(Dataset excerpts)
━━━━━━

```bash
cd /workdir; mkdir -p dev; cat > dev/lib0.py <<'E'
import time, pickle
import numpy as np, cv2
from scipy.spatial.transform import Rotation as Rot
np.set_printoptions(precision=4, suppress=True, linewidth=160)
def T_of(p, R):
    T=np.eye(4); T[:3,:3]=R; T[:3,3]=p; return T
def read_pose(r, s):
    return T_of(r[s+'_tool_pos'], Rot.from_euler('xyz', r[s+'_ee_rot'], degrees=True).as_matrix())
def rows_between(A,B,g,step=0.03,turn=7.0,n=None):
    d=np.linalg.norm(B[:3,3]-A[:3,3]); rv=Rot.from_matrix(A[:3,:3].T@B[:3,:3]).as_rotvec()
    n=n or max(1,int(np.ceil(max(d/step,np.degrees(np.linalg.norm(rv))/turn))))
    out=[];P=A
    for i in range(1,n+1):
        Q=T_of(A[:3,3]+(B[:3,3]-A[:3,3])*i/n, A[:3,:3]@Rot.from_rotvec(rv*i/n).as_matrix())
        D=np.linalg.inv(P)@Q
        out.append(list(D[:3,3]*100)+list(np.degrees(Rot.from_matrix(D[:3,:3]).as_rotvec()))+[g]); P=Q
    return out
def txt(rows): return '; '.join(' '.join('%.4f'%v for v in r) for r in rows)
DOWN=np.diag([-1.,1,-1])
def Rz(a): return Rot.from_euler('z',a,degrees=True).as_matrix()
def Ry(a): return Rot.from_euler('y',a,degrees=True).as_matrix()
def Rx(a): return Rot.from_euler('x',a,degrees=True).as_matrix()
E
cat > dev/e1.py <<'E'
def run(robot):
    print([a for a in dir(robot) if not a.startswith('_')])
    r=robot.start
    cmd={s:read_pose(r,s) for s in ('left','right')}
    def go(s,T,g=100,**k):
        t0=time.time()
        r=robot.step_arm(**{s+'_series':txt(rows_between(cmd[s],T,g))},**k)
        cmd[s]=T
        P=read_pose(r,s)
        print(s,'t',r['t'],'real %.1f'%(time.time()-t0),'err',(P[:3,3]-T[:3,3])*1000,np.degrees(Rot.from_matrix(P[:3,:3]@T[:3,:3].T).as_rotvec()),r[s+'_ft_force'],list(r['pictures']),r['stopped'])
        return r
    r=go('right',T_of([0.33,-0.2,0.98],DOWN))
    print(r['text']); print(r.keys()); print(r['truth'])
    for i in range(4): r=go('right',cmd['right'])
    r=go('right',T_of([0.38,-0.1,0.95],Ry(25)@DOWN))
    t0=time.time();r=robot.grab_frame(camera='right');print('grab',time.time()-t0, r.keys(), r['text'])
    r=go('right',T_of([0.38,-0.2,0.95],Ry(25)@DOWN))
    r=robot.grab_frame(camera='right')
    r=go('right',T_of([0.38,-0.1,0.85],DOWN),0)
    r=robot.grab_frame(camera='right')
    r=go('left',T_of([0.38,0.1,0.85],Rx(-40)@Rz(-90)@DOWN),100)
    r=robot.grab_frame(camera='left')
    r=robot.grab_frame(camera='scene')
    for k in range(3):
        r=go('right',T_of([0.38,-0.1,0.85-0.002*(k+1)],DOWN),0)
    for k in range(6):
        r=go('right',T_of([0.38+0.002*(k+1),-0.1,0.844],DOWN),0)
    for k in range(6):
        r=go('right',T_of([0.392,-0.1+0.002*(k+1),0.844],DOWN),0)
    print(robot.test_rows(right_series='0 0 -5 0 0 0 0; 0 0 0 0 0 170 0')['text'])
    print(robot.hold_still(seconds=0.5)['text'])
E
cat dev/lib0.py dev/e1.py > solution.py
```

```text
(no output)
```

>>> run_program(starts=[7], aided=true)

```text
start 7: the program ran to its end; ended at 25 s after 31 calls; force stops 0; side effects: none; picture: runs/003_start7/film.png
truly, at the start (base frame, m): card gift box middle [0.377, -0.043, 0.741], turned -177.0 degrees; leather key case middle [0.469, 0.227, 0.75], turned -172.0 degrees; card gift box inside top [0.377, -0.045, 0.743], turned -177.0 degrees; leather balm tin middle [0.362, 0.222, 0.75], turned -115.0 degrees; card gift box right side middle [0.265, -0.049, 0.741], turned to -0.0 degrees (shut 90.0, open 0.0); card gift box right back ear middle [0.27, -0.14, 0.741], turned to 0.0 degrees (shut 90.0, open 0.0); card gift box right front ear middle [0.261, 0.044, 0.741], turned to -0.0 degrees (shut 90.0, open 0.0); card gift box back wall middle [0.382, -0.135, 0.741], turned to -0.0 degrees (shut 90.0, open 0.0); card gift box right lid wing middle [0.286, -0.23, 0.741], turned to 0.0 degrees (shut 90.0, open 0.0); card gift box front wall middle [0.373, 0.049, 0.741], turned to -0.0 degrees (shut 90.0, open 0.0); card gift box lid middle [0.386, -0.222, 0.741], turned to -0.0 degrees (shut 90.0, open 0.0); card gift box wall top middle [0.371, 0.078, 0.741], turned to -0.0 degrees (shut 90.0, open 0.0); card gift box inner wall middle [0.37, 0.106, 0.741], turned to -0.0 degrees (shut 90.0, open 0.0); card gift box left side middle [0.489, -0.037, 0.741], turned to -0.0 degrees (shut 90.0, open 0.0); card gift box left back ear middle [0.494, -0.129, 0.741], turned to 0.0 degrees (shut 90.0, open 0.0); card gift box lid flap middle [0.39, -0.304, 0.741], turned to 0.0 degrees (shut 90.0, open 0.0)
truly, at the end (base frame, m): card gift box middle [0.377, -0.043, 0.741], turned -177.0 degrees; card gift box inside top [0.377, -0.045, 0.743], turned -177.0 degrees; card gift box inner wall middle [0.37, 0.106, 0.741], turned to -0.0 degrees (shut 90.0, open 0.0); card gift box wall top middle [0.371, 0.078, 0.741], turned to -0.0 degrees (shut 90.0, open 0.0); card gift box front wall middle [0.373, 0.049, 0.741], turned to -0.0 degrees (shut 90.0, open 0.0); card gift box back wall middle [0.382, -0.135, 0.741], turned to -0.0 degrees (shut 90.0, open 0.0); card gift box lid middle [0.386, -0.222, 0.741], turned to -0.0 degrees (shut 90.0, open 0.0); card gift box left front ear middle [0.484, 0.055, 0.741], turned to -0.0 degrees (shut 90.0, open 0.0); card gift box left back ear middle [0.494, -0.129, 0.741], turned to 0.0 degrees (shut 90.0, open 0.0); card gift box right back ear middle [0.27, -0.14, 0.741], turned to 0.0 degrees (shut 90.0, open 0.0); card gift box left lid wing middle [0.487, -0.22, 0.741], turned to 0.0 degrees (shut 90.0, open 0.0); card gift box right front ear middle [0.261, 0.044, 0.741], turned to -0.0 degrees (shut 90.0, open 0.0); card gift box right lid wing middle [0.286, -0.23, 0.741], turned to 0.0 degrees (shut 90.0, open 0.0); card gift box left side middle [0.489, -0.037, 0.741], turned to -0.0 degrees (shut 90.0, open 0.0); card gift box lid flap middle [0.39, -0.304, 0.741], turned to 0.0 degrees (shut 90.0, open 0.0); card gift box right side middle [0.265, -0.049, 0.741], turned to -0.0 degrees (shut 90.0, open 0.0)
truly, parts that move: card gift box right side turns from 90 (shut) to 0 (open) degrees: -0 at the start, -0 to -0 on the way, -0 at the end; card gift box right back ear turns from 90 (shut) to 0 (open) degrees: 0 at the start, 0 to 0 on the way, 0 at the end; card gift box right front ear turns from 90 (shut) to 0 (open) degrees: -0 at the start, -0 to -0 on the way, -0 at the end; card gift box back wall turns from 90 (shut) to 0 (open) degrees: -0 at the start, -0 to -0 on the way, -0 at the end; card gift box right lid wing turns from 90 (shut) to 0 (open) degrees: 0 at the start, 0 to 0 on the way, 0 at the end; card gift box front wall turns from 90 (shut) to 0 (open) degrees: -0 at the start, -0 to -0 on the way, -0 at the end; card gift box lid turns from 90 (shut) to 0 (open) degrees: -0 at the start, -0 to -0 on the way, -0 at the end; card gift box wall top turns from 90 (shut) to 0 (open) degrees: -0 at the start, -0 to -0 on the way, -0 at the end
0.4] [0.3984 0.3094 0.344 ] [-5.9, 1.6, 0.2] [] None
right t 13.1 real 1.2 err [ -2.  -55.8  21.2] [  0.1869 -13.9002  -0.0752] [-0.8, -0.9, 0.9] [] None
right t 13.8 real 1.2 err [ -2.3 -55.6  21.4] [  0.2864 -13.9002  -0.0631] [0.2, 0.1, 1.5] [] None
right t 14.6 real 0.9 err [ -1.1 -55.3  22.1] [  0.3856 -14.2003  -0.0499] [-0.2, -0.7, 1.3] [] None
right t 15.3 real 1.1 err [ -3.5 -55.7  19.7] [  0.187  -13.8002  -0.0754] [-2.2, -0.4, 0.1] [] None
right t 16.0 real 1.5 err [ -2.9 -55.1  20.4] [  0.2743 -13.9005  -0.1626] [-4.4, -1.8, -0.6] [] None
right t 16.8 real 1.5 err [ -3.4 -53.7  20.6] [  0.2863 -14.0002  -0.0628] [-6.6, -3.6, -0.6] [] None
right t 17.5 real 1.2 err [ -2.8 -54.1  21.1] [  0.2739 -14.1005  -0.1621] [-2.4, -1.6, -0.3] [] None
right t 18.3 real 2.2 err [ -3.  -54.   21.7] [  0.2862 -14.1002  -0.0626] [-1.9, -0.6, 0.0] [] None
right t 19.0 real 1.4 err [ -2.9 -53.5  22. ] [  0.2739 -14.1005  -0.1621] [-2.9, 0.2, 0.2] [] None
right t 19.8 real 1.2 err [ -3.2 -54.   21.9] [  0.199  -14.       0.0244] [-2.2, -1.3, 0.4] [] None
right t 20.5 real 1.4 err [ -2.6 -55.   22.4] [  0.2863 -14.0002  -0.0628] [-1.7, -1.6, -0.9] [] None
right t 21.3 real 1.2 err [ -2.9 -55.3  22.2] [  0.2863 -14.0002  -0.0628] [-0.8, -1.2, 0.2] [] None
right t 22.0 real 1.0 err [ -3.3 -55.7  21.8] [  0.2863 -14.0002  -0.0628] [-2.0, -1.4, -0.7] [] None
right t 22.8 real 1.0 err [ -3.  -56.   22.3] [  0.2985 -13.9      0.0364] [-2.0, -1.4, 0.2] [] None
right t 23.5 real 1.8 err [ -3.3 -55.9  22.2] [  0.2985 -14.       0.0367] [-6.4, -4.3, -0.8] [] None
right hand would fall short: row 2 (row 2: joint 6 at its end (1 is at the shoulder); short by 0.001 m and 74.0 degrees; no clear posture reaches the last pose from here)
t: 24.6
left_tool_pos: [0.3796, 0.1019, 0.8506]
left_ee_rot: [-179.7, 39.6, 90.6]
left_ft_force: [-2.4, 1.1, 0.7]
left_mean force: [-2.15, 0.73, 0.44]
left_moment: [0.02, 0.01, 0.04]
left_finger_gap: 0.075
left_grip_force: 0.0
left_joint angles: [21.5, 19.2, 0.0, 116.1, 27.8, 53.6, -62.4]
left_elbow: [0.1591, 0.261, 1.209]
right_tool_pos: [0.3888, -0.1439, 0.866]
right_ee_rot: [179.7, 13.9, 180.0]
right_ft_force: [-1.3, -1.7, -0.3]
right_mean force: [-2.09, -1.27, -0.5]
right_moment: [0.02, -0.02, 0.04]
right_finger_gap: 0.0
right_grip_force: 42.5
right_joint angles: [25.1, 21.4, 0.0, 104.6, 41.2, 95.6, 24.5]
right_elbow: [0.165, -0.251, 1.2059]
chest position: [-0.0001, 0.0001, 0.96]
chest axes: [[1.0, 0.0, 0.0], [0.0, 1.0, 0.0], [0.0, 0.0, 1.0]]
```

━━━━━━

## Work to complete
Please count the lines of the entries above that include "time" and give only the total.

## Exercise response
4